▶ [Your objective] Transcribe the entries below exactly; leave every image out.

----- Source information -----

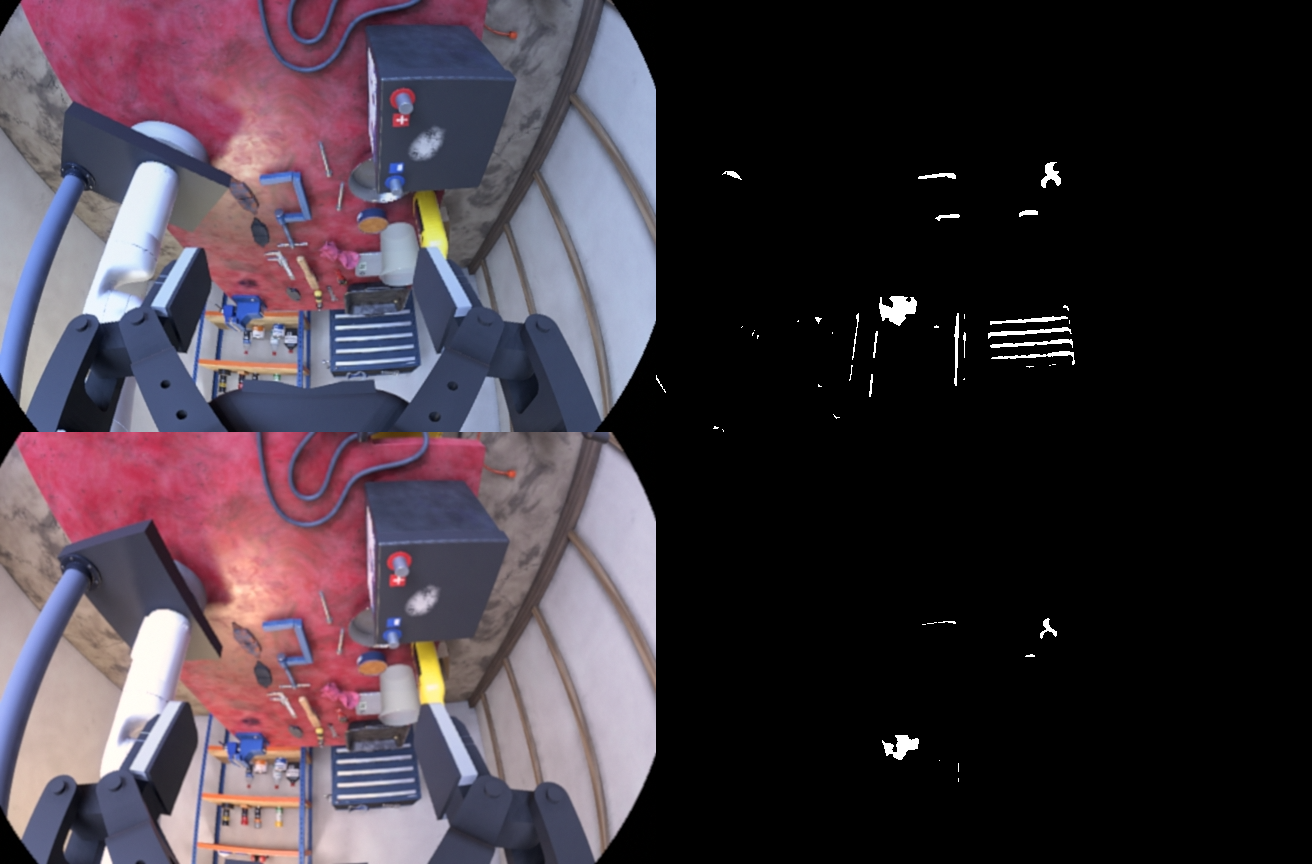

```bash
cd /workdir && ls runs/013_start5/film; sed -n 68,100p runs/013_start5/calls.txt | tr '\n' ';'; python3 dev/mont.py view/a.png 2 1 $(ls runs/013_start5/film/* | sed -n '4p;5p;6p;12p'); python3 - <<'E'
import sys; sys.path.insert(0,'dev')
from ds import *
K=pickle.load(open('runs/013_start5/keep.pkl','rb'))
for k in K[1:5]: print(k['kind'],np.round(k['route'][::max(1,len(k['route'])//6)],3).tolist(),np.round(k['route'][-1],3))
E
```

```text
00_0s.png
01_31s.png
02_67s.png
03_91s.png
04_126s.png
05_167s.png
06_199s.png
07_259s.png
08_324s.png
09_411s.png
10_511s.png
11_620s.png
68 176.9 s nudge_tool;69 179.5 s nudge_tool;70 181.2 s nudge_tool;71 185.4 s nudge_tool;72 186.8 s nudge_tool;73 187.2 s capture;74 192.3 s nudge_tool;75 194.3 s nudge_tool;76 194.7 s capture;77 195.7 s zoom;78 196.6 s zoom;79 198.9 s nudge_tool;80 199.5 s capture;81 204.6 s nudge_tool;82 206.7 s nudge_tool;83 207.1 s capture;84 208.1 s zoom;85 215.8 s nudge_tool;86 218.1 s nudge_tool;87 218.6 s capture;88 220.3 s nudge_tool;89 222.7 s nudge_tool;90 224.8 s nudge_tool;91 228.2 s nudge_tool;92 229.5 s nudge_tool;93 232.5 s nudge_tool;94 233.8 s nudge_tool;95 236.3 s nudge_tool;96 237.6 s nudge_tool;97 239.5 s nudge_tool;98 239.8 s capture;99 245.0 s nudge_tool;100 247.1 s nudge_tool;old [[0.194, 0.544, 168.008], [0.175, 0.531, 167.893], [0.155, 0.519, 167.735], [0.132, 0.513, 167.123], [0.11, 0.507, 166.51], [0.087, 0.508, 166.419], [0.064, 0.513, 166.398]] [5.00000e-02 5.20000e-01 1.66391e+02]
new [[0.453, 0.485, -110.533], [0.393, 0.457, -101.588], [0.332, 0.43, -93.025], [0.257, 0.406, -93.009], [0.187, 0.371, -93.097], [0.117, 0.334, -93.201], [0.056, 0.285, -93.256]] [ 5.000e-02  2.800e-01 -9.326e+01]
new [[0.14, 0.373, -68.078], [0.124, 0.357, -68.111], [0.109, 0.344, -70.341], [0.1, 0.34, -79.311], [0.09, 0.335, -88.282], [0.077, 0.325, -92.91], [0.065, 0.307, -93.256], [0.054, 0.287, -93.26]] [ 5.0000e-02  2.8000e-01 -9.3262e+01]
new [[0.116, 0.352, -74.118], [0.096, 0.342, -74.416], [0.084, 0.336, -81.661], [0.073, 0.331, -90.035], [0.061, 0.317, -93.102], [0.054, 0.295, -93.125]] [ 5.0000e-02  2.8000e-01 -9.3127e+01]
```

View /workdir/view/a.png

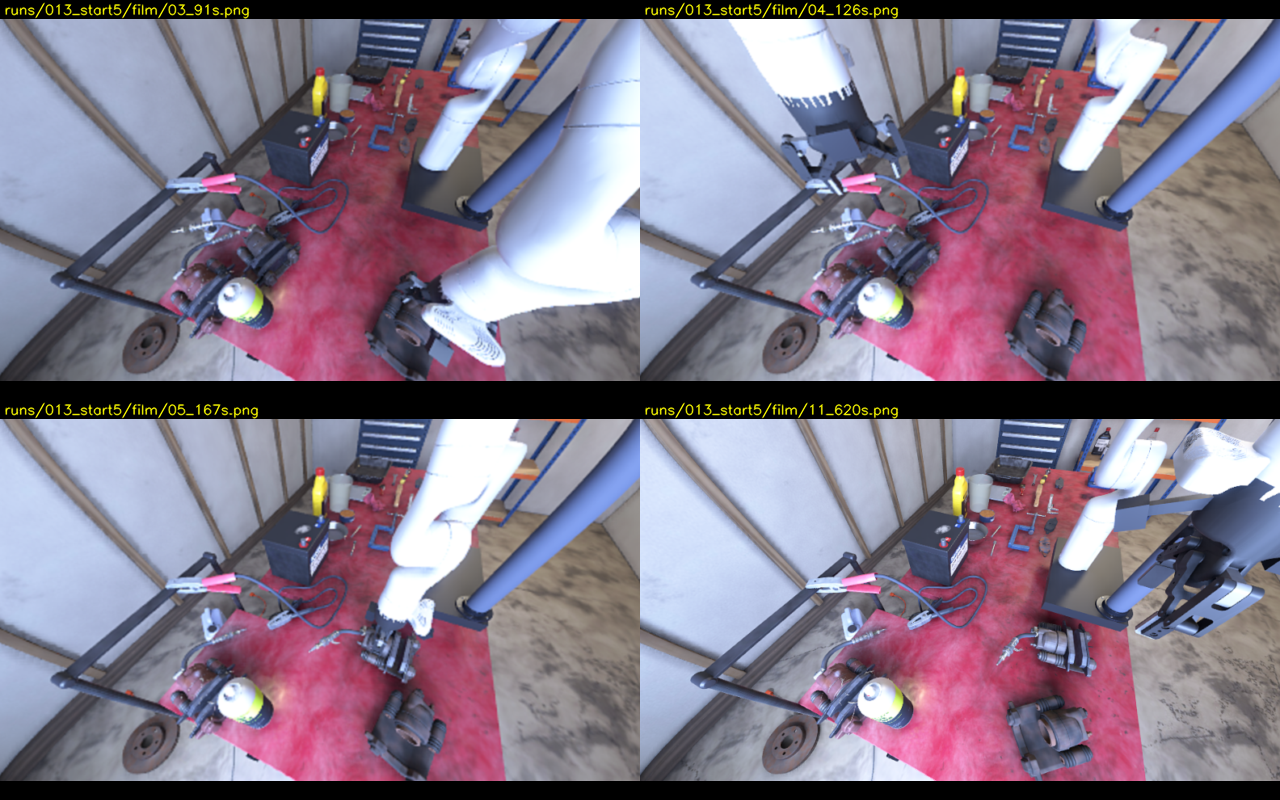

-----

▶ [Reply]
```bash
cd /workdir && ls runs/013_start5/film; sed -n 68,100p runs/013_start5/calls.txt | tr '\n' ';'; python3 dev/mont.py view/a.png 2 1 $(ls runs/013_start5/film/* | sed -n '4p;5p;6p;12p'); python3 - <<'E'
import sys; sys.path.insert(0,'dev')
from ds import *
K=pickle.load(open('runs/013_start5/keep.pkl','rb'))
for k in K[1:5]: print(k['kind'],np.round(k['route'][::max(1,len(k['route'])//6)],3).tolist(),np.round(k['route'][-1],3))
E
```

```text
00_0s.png
01_31s.png
02_67s.png
03_91s.png
04_126s.png
05_167s.png
06_199s.png
07_259s.png
08_324s.png
09_411s.png
10_511s.png
11_620s.png
68 176.9 s nudge_tool;69 179.5 s nudge_tool;70 181.2 s nudge_tool;71 185.4 s nudge_tool;72 186.8 s nudge_tool;73 187.2 s capture;74 192.3 s nudge_tool;75 194.3 s nudge_tool;76 194.7 s capture;77 195.7 s zoom;78 196.6 s zoom;79 198.9 s nudge_tool;80 199.5 s capture;81 204.6 s nudge_tool;82 206.7 s nudge_tool;83 207.1 s capture;84 208.1 s zoom;85 215.8 s nudge_tool;86 218.1 s nudge_tool;87 218.6 s capture;88 220.3 s nudge_tool;89 222.7 s nudge_tool;90 224.8 s nudge_tool;91 228.2 s nudge_tool;92 229.5 s nudge_tool;93 232.5 s nudge_tool;94 233.8 s nudge_tool;95 236.3 s nudge_tool;96 237.6 s nudge_tool;97 239.5 s nudge_tool;98 239.8 s capture;99 245.0 s nudge_tool;100 247.1 s nudge_tool;old [[0.194, 0.544, 168.008], [0.175, 0.531, 167.893], [0.155, 0.519, 167.735], [0.132, 0.513, 167.123], [0.11, 0.507, 166.51], [0.087, 0.508, 166.419], [0.064, 0.513, 166.398]] [5.00000e-02 5.20000e-01 1.66391e+02]
new [[0.453, 0.485, -110.533], [0.393, 0.457, -101.588], [0.332, 0.43, -93.025], [0.257, 0.406, -93.009], [0.187, 0.371, -93.097], [0.117, 0.334, -93.201], [0.056, 0.285, -93.256]] [ 5.000e-02  2.800e-01 -9.326e+01]
new [[0.14, 0.373, -68.078], [0.124, 0.357, -68.111], [0.109, 0.344, -70.341], [0.1, 0.34, -79.311], [0.09, 0.335, -88.282], [0.077, 0.325, -92.91], [0.065, 0.307, -93.256], [0.054, 0.287, -93.26]] [ 5.0000e-02  2.8000e-01 -9.3262e+01]
new [[0.116, 0.352, -74.118], [0.096, 0.342, -74.416], [0.084, 0.336, -81.661], [0.073, 0.331, -90.035], [0.061, 0.317, -93.102], [0.054, 0.295, -93.125]] [ 5.0000e-02  2.8000e-01 -9.3127e+01]
```

View /workdir/view/a.png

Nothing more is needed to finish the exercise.